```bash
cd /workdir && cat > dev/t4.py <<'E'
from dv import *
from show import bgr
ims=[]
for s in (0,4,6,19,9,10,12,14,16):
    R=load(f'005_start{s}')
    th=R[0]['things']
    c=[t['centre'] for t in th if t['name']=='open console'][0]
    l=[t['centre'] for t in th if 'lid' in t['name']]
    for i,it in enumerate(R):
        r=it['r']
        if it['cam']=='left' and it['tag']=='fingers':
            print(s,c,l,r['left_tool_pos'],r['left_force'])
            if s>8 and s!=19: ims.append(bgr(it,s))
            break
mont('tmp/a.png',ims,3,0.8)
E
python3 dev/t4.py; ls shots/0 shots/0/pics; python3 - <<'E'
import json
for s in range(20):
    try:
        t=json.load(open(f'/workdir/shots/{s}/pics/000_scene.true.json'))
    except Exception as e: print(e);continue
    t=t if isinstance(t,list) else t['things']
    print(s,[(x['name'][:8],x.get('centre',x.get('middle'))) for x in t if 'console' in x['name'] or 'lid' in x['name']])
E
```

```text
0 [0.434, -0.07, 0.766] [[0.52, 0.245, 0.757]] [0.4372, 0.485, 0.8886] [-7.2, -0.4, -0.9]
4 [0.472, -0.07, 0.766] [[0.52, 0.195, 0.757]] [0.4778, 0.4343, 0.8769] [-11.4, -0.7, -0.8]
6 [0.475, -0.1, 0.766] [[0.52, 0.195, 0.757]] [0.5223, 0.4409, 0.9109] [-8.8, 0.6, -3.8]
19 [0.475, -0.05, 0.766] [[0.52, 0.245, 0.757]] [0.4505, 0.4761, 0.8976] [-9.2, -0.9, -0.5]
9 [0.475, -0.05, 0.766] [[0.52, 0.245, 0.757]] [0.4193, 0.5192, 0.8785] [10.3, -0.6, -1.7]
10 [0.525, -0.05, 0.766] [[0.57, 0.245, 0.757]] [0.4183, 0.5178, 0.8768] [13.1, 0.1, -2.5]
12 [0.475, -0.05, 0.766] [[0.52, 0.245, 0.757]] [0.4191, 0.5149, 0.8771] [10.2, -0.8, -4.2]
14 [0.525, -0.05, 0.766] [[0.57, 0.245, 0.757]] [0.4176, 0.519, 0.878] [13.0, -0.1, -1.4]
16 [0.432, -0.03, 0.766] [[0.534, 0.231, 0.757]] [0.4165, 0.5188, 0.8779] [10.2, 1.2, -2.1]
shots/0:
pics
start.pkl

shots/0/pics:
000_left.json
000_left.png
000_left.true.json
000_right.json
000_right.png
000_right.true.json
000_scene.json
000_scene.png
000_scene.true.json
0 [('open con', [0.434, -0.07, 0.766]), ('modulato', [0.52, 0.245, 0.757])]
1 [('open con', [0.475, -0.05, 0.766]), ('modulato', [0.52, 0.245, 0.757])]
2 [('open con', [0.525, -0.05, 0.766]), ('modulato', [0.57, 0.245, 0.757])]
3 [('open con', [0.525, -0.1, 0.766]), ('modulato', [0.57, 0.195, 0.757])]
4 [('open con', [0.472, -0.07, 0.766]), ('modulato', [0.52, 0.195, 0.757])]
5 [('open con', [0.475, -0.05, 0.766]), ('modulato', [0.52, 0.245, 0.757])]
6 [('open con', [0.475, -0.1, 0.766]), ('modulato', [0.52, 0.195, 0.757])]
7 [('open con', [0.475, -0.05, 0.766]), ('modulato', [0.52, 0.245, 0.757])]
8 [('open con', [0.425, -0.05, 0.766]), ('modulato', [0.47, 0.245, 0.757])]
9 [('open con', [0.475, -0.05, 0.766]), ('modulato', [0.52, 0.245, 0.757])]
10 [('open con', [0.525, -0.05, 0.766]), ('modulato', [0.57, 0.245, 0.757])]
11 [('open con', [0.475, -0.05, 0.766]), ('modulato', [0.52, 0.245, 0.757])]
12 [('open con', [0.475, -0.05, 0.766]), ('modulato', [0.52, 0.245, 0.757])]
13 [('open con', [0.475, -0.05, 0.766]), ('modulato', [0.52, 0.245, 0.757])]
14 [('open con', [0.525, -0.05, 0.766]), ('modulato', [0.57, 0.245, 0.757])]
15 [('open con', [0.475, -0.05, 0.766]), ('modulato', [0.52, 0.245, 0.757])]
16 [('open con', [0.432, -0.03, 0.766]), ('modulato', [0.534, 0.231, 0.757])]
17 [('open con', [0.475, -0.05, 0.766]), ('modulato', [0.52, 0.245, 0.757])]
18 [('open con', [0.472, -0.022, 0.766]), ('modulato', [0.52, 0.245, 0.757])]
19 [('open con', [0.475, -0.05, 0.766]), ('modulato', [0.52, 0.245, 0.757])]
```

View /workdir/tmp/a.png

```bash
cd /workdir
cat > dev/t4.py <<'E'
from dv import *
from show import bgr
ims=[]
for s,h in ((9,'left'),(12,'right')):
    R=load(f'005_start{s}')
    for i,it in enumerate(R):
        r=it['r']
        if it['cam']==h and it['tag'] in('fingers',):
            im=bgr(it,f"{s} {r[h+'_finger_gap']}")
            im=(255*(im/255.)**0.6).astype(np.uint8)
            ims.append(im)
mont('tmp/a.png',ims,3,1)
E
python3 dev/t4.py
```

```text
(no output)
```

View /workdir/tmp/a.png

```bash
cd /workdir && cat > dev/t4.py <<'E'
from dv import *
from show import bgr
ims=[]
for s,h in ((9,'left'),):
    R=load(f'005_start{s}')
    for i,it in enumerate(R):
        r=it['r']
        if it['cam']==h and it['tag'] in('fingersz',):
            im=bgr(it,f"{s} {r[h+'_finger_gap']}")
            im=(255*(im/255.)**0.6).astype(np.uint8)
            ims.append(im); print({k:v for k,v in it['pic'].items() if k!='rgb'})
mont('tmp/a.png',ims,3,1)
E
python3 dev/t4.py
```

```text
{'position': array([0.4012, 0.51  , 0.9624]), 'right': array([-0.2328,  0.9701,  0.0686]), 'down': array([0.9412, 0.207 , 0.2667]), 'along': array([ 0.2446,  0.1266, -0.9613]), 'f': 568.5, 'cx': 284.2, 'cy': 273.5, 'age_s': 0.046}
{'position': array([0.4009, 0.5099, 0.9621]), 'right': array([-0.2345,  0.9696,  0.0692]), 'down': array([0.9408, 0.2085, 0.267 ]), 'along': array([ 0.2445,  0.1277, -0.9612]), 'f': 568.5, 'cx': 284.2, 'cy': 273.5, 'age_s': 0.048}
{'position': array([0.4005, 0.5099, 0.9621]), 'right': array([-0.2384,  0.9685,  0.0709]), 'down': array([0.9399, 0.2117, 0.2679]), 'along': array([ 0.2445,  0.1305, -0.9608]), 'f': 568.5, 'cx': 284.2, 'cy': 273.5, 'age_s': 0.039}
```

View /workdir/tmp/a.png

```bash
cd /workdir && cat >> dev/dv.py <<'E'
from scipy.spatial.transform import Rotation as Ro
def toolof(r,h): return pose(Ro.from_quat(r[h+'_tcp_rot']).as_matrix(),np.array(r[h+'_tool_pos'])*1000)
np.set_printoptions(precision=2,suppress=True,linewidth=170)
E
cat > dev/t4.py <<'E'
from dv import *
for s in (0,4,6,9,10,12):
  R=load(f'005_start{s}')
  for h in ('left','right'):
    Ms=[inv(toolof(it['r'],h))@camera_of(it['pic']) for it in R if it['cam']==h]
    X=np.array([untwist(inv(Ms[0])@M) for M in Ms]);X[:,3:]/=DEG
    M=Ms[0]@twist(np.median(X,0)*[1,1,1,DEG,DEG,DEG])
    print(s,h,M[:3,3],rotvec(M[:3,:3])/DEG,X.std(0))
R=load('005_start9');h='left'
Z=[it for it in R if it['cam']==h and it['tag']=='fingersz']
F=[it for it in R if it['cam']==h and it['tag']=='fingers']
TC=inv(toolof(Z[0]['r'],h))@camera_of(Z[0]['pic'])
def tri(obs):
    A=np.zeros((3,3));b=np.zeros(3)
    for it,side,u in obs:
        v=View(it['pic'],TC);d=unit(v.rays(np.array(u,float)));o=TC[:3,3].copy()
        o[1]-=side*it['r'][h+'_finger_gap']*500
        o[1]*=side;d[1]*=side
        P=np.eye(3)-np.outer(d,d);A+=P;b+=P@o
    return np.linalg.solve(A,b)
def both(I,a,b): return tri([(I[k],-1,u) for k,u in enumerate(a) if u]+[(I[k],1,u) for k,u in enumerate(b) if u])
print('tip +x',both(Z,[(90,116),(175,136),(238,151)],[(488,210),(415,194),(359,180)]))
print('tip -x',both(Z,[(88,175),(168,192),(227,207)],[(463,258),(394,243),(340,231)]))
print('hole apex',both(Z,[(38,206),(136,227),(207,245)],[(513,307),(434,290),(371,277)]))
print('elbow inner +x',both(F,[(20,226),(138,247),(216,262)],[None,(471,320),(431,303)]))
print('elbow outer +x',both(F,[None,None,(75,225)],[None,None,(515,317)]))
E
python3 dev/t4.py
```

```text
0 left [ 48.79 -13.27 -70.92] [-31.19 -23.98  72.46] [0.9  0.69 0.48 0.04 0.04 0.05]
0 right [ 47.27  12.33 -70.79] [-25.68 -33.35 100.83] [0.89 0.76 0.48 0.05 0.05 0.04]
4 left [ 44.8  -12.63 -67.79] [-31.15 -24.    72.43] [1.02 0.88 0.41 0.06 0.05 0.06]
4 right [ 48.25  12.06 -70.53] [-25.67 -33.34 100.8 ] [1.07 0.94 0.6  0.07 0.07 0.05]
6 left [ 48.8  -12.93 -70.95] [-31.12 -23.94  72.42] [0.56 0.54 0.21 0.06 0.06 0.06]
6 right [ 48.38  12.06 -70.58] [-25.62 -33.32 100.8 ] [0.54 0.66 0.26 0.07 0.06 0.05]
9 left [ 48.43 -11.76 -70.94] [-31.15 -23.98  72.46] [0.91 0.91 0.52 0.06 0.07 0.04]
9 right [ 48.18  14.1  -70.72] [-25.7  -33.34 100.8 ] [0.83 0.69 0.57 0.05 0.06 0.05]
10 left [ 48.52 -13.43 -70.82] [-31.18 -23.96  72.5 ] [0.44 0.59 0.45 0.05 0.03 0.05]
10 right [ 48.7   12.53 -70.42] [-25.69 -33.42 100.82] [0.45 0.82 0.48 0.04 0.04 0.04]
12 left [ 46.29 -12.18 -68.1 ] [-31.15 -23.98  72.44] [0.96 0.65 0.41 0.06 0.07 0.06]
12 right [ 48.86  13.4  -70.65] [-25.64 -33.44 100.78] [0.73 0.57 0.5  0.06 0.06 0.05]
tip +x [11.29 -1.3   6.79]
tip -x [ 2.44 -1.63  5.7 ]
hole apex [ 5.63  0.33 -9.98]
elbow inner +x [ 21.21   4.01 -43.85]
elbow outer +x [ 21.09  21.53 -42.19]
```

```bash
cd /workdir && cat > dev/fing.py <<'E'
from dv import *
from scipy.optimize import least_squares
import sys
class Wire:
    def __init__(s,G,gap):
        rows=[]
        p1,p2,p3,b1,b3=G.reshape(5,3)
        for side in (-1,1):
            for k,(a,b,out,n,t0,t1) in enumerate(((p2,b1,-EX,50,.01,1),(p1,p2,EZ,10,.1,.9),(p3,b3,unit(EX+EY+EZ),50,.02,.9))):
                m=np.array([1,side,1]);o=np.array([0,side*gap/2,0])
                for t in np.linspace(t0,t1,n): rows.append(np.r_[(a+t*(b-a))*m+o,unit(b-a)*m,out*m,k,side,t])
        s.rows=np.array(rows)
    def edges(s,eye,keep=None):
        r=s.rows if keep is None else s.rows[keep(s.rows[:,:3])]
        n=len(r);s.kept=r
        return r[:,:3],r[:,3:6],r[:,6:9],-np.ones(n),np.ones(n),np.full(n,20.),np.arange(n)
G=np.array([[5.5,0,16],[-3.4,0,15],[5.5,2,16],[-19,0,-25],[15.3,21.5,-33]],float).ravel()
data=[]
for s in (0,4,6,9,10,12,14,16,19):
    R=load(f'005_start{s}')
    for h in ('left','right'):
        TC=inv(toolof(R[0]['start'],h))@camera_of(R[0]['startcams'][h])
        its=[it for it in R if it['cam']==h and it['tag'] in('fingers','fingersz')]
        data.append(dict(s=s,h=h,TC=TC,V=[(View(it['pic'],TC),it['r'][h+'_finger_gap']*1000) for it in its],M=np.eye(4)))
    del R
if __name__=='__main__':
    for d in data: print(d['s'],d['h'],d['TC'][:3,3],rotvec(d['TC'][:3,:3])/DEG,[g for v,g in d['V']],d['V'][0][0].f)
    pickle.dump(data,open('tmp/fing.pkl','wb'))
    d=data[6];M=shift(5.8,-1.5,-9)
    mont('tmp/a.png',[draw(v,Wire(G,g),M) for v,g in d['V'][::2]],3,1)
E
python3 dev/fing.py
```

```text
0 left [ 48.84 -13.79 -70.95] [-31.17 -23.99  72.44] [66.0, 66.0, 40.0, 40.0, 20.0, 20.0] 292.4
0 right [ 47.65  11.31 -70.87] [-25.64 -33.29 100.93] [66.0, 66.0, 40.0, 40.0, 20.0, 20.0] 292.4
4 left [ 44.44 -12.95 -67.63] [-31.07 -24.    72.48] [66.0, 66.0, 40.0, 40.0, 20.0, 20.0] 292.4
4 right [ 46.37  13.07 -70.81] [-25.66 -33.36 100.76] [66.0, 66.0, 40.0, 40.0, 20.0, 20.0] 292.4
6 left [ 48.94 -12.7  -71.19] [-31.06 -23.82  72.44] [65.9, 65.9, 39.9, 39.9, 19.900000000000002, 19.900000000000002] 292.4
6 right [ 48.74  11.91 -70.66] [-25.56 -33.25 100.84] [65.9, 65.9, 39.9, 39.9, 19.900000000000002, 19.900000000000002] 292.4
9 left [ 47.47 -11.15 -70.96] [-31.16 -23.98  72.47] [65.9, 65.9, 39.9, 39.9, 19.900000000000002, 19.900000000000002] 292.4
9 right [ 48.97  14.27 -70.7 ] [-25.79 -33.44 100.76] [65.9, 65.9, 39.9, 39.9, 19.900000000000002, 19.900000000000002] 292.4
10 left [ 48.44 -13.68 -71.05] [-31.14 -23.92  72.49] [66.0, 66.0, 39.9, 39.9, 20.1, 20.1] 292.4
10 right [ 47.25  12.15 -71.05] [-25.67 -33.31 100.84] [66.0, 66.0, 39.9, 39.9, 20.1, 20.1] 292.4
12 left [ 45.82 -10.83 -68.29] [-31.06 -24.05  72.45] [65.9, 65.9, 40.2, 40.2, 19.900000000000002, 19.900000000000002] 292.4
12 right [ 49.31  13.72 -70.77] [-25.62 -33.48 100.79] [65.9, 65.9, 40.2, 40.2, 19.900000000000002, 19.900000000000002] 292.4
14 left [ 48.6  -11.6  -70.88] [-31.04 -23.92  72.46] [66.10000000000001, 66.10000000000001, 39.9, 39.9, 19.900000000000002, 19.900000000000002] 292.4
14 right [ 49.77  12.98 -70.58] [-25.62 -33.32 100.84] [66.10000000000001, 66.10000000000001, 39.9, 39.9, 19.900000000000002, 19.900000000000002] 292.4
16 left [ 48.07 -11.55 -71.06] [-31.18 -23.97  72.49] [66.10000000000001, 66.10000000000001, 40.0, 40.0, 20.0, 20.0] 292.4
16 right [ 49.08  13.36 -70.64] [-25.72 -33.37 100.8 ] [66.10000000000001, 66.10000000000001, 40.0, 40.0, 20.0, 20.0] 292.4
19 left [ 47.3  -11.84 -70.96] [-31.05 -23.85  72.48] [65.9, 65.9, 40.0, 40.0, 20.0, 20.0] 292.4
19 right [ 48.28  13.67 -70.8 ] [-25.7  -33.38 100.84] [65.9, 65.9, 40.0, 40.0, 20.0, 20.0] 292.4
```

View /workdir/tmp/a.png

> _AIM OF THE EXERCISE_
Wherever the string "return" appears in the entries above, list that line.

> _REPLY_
def toolof(r,h): return pose(Ro.from_quat(r[h+'_tcp_rot']).as_matrix(),np.array(r[h+'_tool_pos'])*1000)
    return np.linalg.solve(A,b)
def both(I,a,b): return tri([(I[k],-1,u) for k,u in enumerate(a) if u]+[(I[k],1,u) for k,u in enumerate(b) if u])
        return r[:,:3],r[:,3:6],r[:,6:9],-np.ones(n),np.ones(n),np.full(n,20.),np.arange(n)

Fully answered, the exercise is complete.